The Next Blackout

Despite its inherent illogic, the notion that last week’s massive, cascading electrical blackout was a “wake-up” call seems now to have become as much a part of the political landscape as has the effort to assign blame for this costly man-made disaster.



The question occurs, however: Exactly to what is it that we have awakened?

The obvious answer is that there is an acute and long-neglected need to upgrade the Nation’s power grid. Since last Thursday’s crisis, much of the finger-pointing has been about who saw this need most clearly and how many years ago and who was most responsible for so little being done about it. Let us stipulate that there is enough blame to go around and that a concerted, multi-year (if not multi-decade) and bipartisan effort is going to be required to modernize the Niagara Falls grid and the rest of the U.S. electrical infrastructure.

This is, of course, much easier said than done. The costs associated with such an initiative have been estimated to start at nearly $60 billion. A federal government in deficit is reluctant to strap on such an expenditure; energy companies will surely pass their share on to consumers. Critics of the U.S. liberation of Iraq have, predictably, seized already on the irony that American tax-dollars are restoring and upgrading the Iraqi electrical system when they could, and it is argued should, be spent on doing the same for ours.

In the final analysis, we will pay as a nation — one way or the other — what has to be paid in order to try to prevent a repetition of the calamitous Blackout of 2003. This will become ever more self-evident as the American and Canadian costs associated with that power disruption are tallied and the need to avoid its recurrence is seen to be an absolute economic, as well as political, necessity.

The second thing to which we better have awakened is the possibility that was on everyone’s mind as the lights went out across much of the northern tier of the United States and Canada’s most populous cities: Could terrorists have perpetrated this disaster? And, if so, was the blackout but the first blow in a lethal one-two punch?

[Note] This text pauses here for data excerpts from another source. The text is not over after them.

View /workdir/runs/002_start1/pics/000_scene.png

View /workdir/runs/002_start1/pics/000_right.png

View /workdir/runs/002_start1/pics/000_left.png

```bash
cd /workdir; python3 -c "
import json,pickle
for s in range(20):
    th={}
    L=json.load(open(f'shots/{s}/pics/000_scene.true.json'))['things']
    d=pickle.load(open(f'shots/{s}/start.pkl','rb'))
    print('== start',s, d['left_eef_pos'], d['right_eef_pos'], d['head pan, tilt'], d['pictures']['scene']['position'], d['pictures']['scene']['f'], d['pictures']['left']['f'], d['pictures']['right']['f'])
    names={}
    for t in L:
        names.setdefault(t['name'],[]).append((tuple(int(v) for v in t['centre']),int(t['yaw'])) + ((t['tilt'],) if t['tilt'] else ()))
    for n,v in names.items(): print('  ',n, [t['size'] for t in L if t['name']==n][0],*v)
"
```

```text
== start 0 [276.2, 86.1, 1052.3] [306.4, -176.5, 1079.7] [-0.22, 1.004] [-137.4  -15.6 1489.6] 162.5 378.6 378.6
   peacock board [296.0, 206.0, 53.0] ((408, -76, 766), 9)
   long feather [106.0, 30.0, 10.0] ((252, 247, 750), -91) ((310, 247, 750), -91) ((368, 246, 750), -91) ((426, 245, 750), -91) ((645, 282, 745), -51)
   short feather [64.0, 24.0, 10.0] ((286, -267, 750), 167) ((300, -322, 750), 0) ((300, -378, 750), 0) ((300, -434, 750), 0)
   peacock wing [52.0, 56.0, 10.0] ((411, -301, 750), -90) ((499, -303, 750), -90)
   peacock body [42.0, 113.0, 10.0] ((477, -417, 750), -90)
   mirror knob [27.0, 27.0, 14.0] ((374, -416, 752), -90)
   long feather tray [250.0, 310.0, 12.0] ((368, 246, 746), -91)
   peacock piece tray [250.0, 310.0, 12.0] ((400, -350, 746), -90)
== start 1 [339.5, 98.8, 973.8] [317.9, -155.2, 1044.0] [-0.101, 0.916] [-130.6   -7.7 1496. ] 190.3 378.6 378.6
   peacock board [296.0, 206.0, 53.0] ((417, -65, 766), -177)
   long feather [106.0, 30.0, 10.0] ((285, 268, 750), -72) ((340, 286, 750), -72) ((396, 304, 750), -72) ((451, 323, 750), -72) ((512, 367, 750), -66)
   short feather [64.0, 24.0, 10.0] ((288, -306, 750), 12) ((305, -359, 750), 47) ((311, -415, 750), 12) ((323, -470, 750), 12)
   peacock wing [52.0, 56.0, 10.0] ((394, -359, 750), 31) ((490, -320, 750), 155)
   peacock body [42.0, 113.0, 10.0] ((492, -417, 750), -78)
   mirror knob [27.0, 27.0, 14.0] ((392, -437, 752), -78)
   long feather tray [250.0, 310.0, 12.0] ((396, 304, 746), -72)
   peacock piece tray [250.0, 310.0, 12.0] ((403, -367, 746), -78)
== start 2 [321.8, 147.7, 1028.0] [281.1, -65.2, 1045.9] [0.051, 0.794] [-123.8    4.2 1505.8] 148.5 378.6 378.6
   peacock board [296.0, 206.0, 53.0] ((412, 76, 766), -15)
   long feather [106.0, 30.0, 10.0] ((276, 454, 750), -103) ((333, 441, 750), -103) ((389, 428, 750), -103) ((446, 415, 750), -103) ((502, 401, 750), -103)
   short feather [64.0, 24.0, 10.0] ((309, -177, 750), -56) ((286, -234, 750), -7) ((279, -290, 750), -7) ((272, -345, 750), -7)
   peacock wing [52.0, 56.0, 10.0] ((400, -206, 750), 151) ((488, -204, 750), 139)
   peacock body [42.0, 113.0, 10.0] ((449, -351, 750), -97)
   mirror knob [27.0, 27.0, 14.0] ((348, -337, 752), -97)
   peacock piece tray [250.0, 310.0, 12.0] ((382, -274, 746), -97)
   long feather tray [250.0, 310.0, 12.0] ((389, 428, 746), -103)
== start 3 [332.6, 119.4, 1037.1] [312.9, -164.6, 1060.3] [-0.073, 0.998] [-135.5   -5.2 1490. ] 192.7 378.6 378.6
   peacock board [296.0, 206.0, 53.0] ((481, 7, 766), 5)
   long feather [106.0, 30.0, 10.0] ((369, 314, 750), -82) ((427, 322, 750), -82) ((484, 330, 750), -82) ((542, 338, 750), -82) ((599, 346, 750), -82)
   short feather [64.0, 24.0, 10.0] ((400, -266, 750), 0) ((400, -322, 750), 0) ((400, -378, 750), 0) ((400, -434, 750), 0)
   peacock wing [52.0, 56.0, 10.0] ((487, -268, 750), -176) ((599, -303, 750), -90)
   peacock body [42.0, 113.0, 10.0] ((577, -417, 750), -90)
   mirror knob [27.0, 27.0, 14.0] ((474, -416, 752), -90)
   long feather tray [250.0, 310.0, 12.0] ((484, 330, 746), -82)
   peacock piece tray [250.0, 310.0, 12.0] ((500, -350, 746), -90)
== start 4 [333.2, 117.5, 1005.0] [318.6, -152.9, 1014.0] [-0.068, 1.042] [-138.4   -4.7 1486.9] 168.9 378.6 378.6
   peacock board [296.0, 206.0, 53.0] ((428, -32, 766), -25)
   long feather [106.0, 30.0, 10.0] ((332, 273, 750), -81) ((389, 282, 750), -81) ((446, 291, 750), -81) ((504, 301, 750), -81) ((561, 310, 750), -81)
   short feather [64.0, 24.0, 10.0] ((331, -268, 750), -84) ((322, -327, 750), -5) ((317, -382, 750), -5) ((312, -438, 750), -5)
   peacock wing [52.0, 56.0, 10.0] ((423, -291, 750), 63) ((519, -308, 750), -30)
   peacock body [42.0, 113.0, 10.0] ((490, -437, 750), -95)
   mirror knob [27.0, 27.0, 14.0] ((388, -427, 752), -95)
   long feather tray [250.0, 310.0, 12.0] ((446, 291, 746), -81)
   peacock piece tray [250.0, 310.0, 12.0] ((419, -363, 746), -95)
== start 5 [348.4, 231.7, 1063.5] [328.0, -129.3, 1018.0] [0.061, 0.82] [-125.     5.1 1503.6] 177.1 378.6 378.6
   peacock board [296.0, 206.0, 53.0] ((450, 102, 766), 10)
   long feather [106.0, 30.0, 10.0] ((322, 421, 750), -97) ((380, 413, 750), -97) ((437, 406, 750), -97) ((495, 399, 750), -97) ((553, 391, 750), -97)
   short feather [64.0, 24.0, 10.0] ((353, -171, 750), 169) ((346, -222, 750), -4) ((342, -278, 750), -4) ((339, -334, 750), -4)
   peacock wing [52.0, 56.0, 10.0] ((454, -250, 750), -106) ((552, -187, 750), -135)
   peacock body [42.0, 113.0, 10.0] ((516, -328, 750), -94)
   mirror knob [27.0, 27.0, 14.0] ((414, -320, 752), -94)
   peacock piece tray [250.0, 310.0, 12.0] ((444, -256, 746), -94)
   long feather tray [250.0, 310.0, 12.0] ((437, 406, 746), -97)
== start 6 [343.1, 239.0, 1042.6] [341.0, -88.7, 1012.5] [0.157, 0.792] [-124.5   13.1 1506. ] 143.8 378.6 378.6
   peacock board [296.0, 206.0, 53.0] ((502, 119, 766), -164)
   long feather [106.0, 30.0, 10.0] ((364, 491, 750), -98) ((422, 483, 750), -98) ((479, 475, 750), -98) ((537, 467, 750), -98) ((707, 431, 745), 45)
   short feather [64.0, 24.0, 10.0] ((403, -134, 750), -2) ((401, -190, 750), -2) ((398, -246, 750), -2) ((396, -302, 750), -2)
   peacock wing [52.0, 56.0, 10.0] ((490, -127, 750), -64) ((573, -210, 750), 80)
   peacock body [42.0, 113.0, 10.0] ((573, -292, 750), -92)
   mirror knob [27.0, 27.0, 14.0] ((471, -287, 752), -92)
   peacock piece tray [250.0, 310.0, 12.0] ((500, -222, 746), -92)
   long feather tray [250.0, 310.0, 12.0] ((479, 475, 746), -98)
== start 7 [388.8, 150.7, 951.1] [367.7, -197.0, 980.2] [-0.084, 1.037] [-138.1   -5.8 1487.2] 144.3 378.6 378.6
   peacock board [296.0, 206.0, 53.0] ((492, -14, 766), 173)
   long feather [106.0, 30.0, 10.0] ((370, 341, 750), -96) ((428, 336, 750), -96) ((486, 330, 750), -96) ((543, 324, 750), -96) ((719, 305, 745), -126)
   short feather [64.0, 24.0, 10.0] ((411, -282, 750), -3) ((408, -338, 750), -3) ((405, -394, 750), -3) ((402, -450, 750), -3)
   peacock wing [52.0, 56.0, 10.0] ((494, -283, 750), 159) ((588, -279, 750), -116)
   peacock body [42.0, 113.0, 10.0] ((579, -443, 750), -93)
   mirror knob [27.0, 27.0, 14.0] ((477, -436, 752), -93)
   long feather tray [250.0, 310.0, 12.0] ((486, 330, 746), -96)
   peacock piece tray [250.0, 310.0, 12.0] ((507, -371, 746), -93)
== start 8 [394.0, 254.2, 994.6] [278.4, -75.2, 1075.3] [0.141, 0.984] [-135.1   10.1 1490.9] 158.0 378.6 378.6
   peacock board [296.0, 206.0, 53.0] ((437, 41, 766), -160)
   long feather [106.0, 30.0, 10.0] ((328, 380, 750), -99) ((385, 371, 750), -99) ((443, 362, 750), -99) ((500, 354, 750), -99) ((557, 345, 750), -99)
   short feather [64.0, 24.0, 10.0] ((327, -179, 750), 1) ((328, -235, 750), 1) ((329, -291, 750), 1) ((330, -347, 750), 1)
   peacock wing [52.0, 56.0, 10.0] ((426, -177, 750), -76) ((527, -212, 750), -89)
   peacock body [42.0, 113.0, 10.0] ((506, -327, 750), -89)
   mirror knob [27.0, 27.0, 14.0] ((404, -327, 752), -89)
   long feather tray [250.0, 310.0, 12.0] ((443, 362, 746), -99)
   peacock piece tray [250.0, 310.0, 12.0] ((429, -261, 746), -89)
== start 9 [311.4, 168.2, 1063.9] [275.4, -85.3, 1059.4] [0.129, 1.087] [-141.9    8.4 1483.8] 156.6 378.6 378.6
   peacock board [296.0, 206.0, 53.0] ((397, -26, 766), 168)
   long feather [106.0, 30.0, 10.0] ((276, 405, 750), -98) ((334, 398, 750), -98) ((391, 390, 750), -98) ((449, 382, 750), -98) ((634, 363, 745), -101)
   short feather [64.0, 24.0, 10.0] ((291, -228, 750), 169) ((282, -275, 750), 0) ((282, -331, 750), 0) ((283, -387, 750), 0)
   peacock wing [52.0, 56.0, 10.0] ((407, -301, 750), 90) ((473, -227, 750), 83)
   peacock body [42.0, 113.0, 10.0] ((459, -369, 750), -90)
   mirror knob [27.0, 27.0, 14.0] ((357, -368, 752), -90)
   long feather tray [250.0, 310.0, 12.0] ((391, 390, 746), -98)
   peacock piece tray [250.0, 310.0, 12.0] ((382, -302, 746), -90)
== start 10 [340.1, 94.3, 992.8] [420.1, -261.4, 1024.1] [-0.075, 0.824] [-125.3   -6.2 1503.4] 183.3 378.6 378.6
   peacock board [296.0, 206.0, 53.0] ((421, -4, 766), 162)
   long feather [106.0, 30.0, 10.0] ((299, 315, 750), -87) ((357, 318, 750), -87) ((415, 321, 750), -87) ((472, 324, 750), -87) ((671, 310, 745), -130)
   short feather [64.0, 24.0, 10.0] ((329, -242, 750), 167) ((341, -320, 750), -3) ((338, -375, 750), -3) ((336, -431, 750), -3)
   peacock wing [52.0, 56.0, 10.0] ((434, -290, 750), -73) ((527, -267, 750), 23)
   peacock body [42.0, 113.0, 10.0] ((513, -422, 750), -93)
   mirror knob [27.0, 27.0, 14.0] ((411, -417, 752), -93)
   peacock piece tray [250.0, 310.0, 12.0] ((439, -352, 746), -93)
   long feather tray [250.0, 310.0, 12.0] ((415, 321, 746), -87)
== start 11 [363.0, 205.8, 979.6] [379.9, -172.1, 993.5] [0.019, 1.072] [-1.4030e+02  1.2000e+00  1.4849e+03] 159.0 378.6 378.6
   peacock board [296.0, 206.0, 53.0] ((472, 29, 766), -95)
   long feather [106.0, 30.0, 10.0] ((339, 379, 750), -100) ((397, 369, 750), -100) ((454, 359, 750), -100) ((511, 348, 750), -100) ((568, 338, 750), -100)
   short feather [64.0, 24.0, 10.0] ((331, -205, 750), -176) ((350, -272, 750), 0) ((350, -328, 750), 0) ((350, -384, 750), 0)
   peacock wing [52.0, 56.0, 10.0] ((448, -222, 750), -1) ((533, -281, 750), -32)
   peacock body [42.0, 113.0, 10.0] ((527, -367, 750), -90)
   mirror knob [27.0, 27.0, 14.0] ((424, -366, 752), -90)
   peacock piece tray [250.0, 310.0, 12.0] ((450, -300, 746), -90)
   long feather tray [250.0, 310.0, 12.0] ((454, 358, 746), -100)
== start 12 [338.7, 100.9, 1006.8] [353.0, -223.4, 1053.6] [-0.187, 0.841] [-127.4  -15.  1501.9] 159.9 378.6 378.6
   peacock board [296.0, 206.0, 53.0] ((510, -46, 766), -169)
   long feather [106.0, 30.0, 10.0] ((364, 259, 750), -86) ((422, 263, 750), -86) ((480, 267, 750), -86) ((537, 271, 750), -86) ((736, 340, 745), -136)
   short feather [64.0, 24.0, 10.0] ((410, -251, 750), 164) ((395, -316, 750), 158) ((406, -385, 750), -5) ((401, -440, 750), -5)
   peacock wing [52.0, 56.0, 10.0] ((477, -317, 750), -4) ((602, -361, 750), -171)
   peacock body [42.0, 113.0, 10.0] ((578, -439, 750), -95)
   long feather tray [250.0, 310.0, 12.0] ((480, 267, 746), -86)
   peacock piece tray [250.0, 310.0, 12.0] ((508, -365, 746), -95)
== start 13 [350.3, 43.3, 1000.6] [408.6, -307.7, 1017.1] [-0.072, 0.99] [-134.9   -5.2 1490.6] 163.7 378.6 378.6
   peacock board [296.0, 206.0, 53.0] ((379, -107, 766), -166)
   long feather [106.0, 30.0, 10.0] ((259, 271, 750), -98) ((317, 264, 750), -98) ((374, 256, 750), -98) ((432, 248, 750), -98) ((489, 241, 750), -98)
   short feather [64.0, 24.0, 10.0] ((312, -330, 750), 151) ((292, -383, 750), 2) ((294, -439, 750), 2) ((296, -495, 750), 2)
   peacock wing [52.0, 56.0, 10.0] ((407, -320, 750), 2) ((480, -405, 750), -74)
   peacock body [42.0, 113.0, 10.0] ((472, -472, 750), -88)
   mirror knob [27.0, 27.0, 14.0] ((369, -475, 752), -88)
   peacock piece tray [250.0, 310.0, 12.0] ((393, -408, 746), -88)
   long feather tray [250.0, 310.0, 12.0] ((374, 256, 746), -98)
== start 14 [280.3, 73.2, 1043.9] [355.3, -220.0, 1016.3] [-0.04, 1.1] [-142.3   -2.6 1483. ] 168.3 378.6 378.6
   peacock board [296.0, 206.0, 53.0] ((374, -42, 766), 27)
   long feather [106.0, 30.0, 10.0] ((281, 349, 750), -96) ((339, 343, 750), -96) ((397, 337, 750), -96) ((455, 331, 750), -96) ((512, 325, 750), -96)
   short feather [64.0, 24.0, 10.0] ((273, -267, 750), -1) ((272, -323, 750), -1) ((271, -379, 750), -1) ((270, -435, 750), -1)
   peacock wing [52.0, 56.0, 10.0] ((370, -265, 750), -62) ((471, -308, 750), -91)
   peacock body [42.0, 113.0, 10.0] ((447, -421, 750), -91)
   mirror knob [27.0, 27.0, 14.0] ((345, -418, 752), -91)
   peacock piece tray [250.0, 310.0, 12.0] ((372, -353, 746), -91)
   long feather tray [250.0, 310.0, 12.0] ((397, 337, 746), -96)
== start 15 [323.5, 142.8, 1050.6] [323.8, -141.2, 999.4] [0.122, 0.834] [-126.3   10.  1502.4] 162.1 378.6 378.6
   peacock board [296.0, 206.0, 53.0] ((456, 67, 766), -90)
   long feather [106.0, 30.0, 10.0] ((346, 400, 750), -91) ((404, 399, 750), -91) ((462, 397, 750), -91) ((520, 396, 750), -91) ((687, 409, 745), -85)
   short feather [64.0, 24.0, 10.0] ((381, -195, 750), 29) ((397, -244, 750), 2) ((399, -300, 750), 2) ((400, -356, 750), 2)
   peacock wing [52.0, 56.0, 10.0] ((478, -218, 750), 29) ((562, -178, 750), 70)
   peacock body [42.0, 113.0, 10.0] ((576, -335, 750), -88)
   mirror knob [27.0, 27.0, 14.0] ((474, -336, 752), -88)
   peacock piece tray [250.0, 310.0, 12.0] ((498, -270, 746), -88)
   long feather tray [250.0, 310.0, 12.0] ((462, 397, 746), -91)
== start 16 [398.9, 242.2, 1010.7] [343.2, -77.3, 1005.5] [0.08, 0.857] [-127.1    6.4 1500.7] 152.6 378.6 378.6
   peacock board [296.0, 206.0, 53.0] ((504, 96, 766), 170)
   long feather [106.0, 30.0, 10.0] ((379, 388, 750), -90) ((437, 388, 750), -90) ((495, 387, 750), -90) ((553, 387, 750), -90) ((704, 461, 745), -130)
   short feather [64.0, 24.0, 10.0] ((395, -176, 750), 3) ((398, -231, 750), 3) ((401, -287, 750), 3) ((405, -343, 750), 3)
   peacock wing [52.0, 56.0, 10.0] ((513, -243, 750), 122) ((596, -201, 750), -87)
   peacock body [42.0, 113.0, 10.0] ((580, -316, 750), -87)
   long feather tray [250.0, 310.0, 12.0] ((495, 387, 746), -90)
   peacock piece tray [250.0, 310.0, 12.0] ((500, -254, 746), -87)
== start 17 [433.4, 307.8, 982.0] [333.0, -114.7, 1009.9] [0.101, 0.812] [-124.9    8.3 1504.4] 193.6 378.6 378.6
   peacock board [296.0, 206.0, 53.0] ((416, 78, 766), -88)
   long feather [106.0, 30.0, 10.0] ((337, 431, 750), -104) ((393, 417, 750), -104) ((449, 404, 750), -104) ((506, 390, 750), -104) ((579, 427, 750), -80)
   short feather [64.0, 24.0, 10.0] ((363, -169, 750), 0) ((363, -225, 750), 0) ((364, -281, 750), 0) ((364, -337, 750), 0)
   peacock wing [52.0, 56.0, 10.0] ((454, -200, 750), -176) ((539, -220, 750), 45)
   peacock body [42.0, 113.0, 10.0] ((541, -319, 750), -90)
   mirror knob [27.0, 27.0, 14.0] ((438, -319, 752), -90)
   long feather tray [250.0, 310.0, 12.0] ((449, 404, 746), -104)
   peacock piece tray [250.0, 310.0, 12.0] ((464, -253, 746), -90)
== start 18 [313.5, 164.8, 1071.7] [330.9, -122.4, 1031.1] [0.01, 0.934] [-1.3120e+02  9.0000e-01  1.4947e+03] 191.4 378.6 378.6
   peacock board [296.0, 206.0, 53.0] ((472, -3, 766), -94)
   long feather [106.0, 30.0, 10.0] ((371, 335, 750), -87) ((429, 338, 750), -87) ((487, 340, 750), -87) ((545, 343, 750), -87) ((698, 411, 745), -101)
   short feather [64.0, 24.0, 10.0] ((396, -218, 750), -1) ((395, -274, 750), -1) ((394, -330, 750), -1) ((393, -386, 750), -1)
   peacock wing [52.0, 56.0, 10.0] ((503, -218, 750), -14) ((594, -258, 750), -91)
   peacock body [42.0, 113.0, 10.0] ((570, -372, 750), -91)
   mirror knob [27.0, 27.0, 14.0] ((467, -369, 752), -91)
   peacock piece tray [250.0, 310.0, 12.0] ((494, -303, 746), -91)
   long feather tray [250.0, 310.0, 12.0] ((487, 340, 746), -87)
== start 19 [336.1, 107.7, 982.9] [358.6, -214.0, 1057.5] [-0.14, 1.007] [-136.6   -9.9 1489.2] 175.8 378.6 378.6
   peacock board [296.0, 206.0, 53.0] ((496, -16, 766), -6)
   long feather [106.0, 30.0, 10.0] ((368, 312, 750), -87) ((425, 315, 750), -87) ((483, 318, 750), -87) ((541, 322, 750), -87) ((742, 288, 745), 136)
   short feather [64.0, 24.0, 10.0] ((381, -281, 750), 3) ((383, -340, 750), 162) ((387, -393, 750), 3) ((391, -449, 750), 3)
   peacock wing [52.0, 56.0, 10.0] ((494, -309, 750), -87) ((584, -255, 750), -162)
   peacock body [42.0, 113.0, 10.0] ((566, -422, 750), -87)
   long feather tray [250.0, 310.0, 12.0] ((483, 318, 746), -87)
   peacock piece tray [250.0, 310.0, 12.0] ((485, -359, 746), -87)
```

The good news is that this episode apparently was not the work of Osama bin Laden or his ilk. The bad news is that, given the extensive vulnerabilities of the U.S. power grid — for example, the vast numbers of unguarded power-line towers that snake across the landscape — it has only been a matter of time before someone decided to exploit them. And, having witnessed over the past few days what the immensely destructive effect of even minor disruptions of that system could be, is there any doubt that, from now on, the terrorists’ target lists will surely include attacks on our critical infrastructure?

To make matters worse, those attacks need not be in a physical form. Computers whose second-by-second control of the distribution flow of electricity has been shown to indispensable to the grid’s functioning can also be subjected to “cyber warfare.” Unfortunately, the same is true of other parts of our critical infrastructure. Even if the power didn’t go off, water and sewage systems, gas pipelines, transportation, telecommunications, etc. could also be targeted and seriously disrupted.

We had better be awakened, though, to one other, particularly ominous prospect: Determined terrorists could inflict lasting, if not actually permanent, damage on the United States’ electrical and other computer-based systems by employing small nuclear or non-nuclear devices that generate what is known as electro-magnetic pulse (EMP). The short, intense spike of energy that these EMP weapons create can do irreparable harm to electronic devices (even those not in use, such as replacement microcircuits, chips and memory boards in warehouses) unless expensive measures have been taken to shield them. It is believed that human beings and other forms of life would not be directly harmed by such a burst of EMP.

No one can say with certainty at the moment how devastating or widespread the effects of an EMP strike might be. The U.S. military, which used to pay serious attention to the question, largely stopped doing so after a moratorium was imposed in 1992 on all nuclear testing (including that done for EMP effects). Since then, the vulnerability of the armed forces’ satellites, communications gear and other hardware has become largely a matter of conjecture, if it is addressed at all.

Matters are infinitely worse with respect to civilian electronic equipment, essentially none of which was designed with the costly features that would protect against EMP. Today, the best that can be said is that the extent and duration of future EMP-induced blackouts would depend on whether the emitter generates a small or large pulse, and whether it is detonated at ground-level or from high altitudes. Under a worst-case — but not implausible — scenario, a large, ballistic missile-delivered EMP weapon could within seconds reduce half the country to pre-industrial age conditions for many months, if not years.

Thanks to the tenacity of one of Capitol Hill’s few bonafide scientists, Rep. Roscoe Bartlett (Republican of Maryland), who has long warned of the EMP threat, a blue-ribbon commission led by President Reagan’s science advisor, Dr. William Graham, is now conducting a congressionally mandated study to assess this danger. If anything, the recent grid failure adds urgency to the completion of the Graham Commission’s work.

As the Nation rouses itself to address the lessons learned from last week’s blackout, it better focus not only on how to avoid a repetition of the last calamity but also on the possibly vastly more serious blackout next time.

Frank J. Gaffney, Jr. is the President of the Center for Security Policy and a columnist for the Washington Times.